Unless I say so, the views expressed here are mine and mine alone. They may be quoted elsewhere, so long as you give attribution. The dates are (at least according my records) the dates of publication in one of the above print newspapers.

The blog archive (web view) is in chronological order. The display of entries, below, seems to be in reverse order, new to old.

All of the mistakes are of course my own responsibility.

Wednesday, September 27, 2000

September 27, 2000 - Quotations

I have a weakness. I love quotations. Along with dictionaries, collections of quotes are the most seductive books I know.

Start, for instance, with the magnificent "Bartlett's Familiar Quotations" (16th edition, edited by Justin Kaplan). I consider this an absolutely essential contribution to any home library.

As Winston Churchill put it, "It is a good thing for an uneducated man to read books of quotations. Bartlett's 'Familiar Quotations' is an admirable work, and I studied it intently. The quotations when engraved upon the memory give you good thoughts. They also make you anxious to read the authors and look for more."

But there are many quotations, even those of famous people, that don't wind up in authorized collections. They abound on the Internet. Take another Churchill quote: "A lie gets halfway around the world before the truth has a chance to get its pants on." Here's another: "He has all the virtues I dislike and none of the vices I admire."

Quotations are one of the dangers of the public life. People remember what you said. This leads to such awkward moments as as that of Clinton aide George Stephanopolous, speaking on Larry King Live, "The President has kept all of the promises he intended to keep." One imagines our President to believe, as Tom Stoppard said, that "It is better to be quotable than to be honest."

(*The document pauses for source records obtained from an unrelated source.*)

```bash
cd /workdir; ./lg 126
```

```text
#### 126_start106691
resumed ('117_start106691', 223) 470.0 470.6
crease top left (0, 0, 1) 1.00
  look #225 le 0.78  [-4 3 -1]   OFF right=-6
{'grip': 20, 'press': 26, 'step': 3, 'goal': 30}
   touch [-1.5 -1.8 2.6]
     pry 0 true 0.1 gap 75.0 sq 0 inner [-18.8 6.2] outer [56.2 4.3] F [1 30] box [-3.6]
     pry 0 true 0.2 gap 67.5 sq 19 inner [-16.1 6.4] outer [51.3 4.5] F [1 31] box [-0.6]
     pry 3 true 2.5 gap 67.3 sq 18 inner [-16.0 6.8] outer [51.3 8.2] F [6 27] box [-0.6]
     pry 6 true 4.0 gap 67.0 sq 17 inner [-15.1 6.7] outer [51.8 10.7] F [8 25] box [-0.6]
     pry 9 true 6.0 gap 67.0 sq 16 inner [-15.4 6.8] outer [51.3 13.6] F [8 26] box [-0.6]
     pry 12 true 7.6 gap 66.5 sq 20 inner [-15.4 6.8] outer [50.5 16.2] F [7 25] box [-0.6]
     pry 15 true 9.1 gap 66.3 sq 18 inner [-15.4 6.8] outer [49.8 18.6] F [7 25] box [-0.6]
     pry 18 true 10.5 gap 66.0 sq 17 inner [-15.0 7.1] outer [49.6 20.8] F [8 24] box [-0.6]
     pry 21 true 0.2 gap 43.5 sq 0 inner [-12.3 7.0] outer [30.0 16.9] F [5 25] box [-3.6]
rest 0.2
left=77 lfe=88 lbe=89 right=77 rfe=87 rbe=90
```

As another, extremely quotable politician from another era observed, "Man does not live by words alone, despite the fact that sometimes he has to eat them" (Adlai Stevenson). Or (to get in an inning for the other team) one J. Danforth Quayle has been justly immortalized for his pithy remark in an address to the United Negro College Fund, "What a waste it is to lose one's mind or not to have a mind is very wasteful."

As a librarian, I am, naturally enough, interested in quotes about books. Moses Hadas, a reviewer, wryly noted about one title that, "This book fills a much-needed gap."

The always subversive Ambrose Bierce once said, "The covers of this book are too far apart."

But not only writers have opinions about other writers. I like the comment of heavyweight boxer Tony Galento, when asked what he thought of William Shakespeare: "I'll moider da bum."

The great philosopher, Marx (I mean, of course, Groucho Marx), has two of my favorite quotes: "From the moment I picked your book up until I laid it down I was convulsed with laughter. Some day I intend reading it." The second: "I've had a wonderful time, but this wasn't it."

I admit to a fondness for the unexpected response. There's this one, attributed to a Quaker who had been slapped on one cheek, turned the other one, and got slapped again: "Now that the scriptures have been fulfilled, I shall proceed to beat the hell out of thee."

And there's the irrepressible Voltaire. On his death bed, a priest implored him to renounce Satan. Voltaire responded, "Now, now my good man, this is no time for making enemies."

Quotations can offer sage advice. Consider Jimmy Durante's, "Be nice to people on your way up because you meet them on your way down." They can be provocative, as in Martin Luther King Jr.'s "In the End, we will remember not the words of our enemies, but the silence of our friends."

But finally, my favorite quotations are the ones that make you laugh. I leave you with Will Rogers: "If Stupidity got us into this mess, then why can't it get us out?"